During the Bush administration I watched and enjoyed Boston Legal (in spite of their liberal bias because it was so blatant.) But I wondered, "what are these writers going to do when a Dem does the same stupid things they are criticizing?"
Well, in spite of good ratings and Emmy nominations every year including the last, Boston Legal was cancelled at the end of the Bush era - they had nothing they could write about because Obama did the same things they skewered Bush for doing.
The liberals hid in the shadows instead of protesting because they are looting hypocrites without ethics, integrity, or rational philosophy.
Someone not following the news would think drone strikes on criminal suspects stopped when President Obama took office.
What stood out even more is mainstream Republicans condemning him and Democrats cheering him for reducing Medicare payments as part of PPACA. This only 15 years after Demcorats condemned Republicans for the exact same thing. They traded sides on the issue.
https://youtu.be/mOxl3HMQngU
I also think that Prager is as flawed as his liberal targets. That in particular was a singular insight from Ayn Rand, though shared by other small-l libertarians of the 1930s such as Rose Lane Wilder and Isabel Paterson.

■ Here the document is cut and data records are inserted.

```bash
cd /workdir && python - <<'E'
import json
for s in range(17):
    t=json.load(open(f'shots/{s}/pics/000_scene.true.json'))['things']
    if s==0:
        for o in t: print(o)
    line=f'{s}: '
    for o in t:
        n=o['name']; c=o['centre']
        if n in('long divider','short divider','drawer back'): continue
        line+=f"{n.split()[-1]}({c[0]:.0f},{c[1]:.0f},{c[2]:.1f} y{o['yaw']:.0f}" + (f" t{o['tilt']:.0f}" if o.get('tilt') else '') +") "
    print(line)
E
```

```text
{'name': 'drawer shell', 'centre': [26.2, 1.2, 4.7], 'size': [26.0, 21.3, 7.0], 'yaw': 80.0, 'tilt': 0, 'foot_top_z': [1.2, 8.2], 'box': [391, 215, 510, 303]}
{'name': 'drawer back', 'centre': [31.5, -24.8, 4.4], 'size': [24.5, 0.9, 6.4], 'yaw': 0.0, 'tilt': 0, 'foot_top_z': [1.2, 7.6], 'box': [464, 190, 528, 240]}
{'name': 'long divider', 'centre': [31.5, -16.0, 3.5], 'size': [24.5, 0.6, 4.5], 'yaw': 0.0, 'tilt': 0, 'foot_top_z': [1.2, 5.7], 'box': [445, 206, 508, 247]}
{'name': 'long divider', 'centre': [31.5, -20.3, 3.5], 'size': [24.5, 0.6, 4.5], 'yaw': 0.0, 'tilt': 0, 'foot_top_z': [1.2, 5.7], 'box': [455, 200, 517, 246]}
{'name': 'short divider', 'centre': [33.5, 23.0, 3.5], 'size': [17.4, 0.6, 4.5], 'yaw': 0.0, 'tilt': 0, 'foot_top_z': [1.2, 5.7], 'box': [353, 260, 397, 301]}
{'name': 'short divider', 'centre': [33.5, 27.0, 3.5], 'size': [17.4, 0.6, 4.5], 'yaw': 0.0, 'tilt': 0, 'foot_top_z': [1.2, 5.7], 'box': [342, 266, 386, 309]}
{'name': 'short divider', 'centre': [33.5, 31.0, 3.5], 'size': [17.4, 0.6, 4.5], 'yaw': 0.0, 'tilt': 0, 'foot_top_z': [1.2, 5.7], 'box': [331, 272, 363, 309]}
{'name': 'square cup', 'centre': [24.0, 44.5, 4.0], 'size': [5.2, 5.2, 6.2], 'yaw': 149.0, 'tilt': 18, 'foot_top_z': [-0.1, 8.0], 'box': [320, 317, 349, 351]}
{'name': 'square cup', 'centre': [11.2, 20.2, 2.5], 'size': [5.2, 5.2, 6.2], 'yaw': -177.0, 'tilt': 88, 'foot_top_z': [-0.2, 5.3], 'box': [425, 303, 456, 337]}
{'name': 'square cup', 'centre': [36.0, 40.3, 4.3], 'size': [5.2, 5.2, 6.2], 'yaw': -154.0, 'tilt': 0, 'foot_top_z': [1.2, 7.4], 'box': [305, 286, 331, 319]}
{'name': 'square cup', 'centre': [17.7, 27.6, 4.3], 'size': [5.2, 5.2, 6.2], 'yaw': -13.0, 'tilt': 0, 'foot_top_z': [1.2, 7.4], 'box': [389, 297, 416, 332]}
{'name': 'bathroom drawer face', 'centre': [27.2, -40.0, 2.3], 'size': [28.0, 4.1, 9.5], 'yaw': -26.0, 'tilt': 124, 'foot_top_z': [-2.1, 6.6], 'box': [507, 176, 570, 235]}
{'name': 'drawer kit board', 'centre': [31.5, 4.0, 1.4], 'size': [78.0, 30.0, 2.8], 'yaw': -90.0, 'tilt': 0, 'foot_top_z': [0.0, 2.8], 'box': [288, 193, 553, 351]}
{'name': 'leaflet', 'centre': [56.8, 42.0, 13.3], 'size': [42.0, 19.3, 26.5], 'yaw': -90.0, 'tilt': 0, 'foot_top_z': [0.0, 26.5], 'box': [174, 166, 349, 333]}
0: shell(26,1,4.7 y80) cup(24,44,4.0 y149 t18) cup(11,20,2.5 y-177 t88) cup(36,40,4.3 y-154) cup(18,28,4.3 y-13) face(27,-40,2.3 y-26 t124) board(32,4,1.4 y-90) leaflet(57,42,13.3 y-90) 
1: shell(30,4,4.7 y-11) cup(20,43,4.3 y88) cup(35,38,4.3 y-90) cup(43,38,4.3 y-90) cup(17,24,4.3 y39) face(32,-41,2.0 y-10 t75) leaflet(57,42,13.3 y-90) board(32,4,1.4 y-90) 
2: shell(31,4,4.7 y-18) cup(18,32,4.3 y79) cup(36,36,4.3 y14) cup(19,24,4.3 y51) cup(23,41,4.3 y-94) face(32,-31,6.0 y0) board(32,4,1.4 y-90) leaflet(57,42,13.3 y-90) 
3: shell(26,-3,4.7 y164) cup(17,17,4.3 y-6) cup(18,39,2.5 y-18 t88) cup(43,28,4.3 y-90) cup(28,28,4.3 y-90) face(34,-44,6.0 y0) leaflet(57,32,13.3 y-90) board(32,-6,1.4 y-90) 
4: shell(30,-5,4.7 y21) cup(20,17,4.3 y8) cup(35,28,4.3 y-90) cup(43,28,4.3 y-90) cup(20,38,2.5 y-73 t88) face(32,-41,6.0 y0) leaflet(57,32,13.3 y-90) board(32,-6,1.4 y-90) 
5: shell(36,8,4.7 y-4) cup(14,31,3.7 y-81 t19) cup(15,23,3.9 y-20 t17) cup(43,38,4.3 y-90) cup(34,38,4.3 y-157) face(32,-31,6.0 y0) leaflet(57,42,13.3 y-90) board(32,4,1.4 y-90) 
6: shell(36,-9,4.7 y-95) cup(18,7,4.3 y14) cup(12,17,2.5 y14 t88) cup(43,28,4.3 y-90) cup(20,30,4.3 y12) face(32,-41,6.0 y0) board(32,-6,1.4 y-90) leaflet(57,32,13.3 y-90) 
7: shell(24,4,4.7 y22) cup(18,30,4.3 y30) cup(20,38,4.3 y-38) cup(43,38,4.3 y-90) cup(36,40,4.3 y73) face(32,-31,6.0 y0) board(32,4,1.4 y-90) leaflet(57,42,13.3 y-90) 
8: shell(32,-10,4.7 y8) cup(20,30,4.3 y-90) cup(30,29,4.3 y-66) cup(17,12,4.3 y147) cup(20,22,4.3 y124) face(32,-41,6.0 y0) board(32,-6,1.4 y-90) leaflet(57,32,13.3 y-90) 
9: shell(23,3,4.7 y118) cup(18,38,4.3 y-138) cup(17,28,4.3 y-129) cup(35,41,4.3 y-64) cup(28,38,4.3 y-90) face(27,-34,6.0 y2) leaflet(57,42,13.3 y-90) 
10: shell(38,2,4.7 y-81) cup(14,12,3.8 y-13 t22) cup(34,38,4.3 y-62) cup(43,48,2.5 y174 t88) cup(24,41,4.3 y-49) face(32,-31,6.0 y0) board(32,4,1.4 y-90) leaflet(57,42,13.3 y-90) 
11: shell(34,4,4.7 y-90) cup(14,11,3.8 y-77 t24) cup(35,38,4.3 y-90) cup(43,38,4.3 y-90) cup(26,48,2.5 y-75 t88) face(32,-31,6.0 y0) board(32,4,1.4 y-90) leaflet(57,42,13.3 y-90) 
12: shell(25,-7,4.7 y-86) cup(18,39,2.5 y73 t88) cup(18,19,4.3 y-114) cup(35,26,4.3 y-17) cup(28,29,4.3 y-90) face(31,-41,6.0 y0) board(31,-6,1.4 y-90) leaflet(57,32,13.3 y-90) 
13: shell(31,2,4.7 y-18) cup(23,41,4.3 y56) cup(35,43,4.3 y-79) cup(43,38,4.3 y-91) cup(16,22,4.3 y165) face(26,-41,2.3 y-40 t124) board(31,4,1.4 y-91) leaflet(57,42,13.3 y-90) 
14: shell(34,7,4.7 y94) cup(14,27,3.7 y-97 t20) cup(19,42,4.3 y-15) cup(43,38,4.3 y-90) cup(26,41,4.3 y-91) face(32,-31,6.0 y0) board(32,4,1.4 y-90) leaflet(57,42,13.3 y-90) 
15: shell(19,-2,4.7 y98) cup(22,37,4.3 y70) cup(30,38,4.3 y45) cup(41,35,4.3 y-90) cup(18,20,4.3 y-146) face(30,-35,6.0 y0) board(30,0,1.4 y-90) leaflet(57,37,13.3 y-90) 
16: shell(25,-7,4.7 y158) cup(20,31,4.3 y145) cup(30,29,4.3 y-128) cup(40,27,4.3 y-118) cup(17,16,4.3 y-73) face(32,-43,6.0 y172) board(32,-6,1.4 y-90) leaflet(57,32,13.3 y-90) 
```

They saw fascism and communism as two expressions of the same premises.
You are right about the fact that supporters of Presdient Trump are motivated by moral indignation, rather than philiosophical principles. Notice the deafening silence in the Gulch on the question of tariffs.
It seems like human nature that we are capable of rising above to me. I think of it as occurring everywhere in human history.
"You are right about the fact that supporters of President Trump are motivated by moral indignation, rather than philiosophical principles."
I may be misunderstanding what you mean, but I'm saying vocal supporters or critics of any politician they are not involved with personally is motivated by groupishness, not morals or philosophy.
Sorry, again, but yes, I agree that morality and ethics are studies within philosophy. However, the sense of moral indignation is an emotion, nothing more. It is "hating the threat" i.e., standing at the bounds and yelling outward.